In Quebec, Bouchard and Lussier were able to estimate the “hidden” population of violent sexual offenders, given a known number of convictions and re-convictions over a 42- month time window. 
They estimated 8,322 total violent male sexual offenders from 387 convictions and 9 re-convictions in a population of 2.13 million males aged 18-64. This yields a 0.4% violent sexual offender fraction among the male population. Confirmation of the prediction independently made from personality inventory could not have been more exact.
All these findings are well literature-validated in the full assessment.
Female STEMers are thriving: Direct surveys show that the overwhelming fraction of female STEM members (90-95%) are satisfied with their careers.
Females who want to be STEM workers face no obstacles in today’s US, and are even preferably hired. [21, 22] The disparity in percent of females in the math-intense jobs has been connected to their free choices for more human-centered careers. [22-26]

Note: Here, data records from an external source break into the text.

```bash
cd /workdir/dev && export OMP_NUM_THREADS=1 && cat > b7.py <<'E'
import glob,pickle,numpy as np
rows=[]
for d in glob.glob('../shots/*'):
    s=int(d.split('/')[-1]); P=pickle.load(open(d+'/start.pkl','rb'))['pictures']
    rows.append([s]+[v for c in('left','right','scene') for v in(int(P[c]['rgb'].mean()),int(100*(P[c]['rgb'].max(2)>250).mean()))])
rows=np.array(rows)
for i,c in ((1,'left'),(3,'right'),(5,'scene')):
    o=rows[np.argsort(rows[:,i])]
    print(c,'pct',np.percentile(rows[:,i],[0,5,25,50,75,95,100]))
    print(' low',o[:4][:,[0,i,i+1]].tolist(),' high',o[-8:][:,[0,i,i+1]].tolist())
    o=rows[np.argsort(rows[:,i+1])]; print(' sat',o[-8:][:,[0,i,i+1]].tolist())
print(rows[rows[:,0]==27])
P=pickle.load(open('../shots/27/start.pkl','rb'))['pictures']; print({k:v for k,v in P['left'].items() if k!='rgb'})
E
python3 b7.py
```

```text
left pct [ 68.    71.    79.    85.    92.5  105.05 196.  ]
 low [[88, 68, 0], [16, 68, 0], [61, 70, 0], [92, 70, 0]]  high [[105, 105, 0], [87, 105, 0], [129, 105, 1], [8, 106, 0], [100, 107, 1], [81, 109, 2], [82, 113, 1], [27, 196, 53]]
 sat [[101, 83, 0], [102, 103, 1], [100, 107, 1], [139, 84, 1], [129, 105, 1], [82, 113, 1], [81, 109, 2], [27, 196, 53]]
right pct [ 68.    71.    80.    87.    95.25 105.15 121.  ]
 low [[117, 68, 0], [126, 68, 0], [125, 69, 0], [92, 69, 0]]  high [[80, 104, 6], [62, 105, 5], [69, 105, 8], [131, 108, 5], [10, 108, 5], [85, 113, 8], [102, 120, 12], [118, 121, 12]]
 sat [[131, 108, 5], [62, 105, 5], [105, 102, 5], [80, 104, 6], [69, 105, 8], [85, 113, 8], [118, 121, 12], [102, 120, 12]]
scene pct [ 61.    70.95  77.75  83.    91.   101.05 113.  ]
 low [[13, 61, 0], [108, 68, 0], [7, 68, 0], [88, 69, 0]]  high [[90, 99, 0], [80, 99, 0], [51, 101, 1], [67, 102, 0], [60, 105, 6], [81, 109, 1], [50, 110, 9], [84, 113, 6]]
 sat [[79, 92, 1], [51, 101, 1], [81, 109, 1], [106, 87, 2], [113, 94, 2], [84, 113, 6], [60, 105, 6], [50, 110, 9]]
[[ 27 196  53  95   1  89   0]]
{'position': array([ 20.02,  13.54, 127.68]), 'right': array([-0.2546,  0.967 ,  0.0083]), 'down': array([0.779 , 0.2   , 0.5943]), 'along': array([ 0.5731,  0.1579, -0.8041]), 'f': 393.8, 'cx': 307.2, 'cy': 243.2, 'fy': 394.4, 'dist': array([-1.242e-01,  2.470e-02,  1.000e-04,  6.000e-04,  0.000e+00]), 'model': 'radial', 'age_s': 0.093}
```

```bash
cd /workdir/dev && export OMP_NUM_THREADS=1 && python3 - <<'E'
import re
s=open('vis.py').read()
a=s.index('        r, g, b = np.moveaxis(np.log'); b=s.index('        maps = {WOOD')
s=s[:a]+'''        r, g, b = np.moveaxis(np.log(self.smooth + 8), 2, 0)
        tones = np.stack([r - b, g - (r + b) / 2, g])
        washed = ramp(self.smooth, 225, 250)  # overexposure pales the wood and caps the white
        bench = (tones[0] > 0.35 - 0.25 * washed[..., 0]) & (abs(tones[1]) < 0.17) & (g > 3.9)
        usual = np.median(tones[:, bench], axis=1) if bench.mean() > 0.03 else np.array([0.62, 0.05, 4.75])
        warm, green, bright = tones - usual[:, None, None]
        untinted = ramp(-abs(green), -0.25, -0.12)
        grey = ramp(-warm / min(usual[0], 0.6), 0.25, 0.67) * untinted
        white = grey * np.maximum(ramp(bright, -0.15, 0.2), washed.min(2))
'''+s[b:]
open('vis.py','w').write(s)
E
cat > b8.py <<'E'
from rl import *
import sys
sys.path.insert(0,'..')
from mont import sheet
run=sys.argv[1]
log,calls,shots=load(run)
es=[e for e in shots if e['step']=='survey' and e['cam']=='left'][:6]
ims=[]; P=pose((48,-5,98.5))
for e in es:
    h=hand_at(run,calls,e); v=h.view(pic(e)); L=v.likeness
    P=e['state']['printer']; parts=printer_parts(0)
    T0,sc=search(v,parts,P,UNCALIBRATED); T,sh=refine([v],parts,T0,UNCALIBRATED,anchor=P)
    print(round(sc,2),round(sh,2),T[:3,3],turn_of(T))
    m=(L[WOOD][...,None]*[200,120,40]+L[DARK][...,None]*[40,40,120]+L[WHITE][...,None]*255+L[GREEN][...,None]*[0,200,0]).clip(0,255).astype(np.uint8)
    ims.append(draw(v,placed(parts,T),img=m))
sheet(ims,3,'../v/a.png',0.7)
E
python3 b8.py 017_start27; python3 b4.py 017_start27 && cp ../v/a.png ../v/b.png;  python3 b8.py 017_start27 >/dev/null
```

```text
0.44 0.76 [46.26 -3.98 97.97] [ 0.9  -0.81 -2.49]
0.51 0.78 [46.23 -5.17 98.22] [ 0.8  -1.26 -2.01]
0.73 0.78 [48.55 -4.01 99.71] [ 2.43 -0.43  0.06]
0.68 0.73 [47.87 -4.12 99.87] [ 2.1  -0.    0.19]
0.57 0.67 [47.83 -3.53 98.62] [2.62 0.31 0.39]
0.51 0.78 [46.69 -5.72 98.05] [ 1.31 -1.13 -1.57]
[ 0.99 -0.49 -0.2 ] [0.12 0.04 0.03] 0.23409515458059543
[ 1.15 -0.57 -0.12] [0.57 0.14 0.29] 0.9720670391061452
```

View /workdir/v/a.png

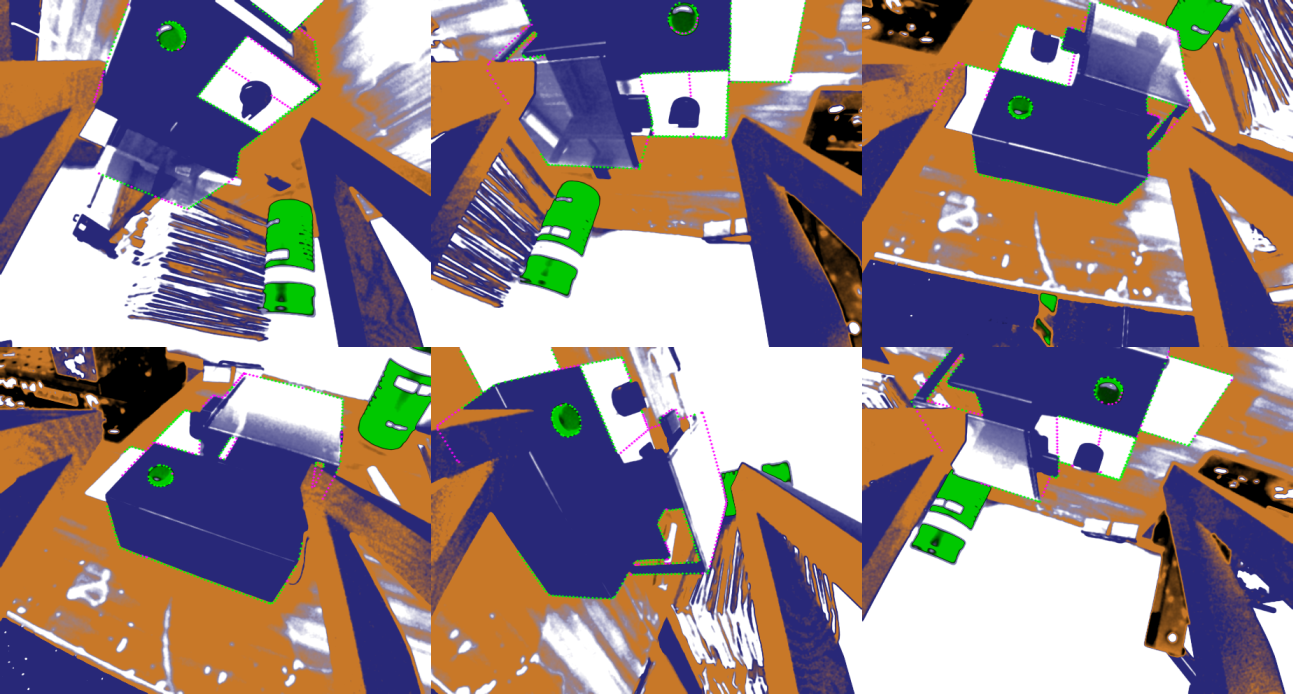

The more egalitarian a society, the greater the gender disparity in math-intense jobs. The reason for that is, when people are equal and free to follow their own interests, the biologically (evolutionarily) determined preferences are most able to play a dominant role in career choices.[27, 28]
There just is no validity at all to any of the charges made in the NAS Report; not one of them.

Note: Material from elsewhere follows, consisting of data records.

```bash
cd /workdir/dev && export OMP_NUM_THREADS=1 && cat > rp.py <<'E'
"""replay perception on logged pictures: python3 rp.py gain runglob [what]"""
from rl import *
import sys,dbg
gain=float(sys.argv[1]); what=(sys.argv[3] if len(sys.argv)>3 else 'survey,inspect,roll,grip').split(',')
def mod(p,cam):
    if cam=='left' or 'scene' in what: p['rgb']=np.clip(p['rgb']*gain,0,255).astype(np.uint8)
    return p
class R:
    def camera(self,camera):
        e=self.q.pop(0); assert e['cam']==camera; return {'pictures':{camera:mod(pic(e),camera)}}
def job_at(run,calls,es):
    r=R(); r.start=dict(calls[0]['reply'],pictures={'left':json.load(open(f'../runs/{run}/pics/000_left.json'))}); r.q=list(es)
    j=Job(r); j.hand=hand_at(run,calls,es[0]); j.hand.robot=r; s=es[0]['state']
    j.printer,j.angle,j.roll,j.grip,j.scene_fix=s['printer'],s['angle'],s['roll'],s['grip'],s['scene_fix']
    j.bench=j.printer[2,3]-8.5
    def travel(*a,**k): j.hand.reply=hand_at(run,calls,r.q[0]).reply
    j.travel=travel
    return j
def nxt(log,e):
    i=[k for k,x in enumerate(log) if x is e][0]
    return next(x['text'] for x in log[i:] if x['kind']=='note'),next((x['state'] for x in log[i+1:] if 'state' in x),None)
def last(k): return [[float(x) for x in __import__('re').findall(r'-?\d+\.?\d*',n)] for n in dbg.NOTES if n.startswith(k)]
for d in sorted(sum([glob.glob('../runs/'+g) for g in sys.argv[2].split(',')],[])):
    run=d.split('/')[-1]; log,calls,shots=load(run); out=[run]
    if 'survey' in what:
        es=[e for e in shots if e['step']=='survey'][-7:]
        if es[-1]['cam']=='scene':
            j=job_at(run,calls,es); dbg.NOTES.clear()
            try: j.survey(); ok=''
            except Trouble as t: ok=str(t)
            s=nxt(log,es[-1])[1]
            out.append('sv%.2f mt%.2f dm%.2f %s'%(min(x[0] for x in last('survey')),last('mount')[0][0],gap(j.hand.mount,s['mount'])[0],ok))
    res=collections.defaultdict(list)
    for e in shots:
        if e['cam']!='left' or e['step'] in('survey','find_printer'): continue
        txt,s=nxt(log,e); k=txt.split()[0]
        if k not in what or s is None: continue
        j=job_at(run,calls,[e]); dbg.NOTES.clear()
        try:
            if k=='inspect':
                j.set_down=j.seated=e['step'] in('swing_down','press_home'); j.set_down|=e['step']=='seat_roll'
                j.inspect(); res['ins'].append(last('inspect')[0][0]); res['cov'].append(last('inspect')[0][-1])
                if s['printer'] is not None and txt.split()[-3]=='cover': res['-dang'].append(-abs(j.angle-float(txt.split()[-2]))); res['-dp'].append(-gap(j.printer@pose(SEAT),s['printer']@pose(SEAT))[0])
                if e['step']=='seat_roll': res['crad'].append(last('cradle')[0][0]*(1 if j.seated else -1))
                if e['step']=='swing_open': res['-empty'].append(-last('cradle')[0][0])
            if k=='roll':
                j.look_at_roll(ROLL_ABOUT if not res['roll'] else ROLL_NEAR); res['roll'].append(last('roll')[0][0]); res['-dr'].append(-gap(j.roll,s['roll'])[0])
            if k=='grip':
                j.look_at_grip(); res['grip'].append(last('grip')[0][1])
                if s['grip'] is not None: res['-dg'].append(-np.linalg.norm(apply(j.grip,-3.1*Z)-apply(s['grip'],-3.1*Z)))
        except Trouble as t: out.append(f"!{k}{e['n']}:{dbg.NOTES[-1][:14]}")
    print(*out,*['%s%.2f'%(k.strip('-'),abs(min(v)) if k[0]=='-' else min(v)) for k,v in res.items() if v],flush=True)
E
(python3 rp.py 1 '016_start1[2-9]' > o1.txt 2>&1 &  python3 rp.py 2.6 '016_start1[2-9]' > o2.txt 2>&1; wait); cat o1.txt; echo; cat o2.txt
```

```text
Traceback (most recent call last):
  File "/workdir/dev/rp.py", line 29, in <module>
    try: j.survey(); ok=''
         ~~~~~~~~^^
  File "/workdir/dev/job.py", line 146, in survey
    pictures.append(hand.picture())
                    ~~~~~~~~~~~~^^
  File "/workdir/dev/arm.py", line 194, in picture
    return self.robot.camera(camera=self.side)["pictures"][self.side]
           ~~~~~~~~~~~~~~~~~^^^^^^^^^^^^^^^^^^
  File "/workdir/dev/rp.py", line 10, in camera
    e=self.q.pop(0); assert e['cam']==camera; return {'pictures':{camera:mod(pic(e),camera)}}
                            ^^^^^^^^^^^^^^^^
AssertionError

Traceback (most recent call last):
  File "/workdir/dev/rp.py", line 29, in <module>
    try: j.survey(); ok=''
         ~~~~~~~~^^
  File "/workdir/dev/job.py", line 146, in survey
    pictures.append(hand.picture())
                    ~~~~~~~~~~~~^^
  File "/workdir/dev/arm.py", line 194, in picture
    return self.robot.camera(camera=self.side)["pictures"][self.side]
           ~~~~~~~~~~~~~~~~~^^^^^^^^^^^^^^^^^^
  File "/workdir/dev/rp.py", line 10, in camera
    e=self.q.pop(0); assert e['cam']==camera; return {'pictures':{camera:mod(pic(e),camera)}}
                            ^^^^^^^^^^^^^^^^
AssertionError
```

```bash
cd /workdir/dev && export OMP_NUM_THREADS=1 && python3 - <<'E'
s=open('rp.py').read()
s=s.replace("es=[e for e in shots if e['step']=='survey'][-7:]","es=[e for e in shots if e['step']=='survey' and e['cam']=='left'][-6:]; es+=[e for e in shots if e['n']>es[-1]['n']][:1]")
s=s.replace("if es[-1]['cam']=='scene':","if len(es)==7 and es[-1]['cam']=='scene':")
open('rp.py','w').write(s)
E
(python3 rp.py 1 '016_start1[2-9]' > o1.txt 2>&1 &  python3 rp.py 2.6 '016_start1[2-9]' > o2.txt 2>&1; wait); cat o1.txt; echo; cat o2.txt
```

Females are doing fine in STEM careers. There is no crisis of academic sexual abuse.
The set of recommendations offered in the NAS Report is the fondest dream of the Academic Left: ‘Universities should impose equity hiring, and cultivate a politically submissive STEM nomenklatura overseen by social-justice commissars: a new Lysenkoism, in other words. 
I can’t imagine a better program to destroy science.
The people who wrote The NAS Report are professional academics specializing in sexual harassment. They not only mangled the literature, they applied it to a malign end.
They could not have exhibited greater incompetence.
A dire warning: Readers here may or may not be aware of the “Walkaway Movement.” Whether or not, you should know it generated a number of remarkable youtube videos.
A woman who moved away from Feminist ideology and found her way to free thought posted a 15:12 video.
She talks about her disenchantment with Feminism and its misandry, and her realization that hiring for equity is bigotry. She speaks from direct experience of the Humanities academy.
At 4:50 she gets to the intellectual and moral bankruptcy of Feminist and cultural studies theory, the aggressively anti-rational indoctrination agenda of the academic Humanities in general, and their consciously pejorative distortion of history.
At 15:12 she ends with, “Good luck sciences. They’re comin’ for ya. Pretty soon you’re not going to do studies on biological sex, because there is no such thing.”
I offer this: the NAS Report is the opening barrage of the academic Humanities in their conscious, deliberate, and malignant war to destroy science. They are an existential threat.
The Humanities have become the necrotizing fasciitis of academic integrity. The only cure for NF is early amputation.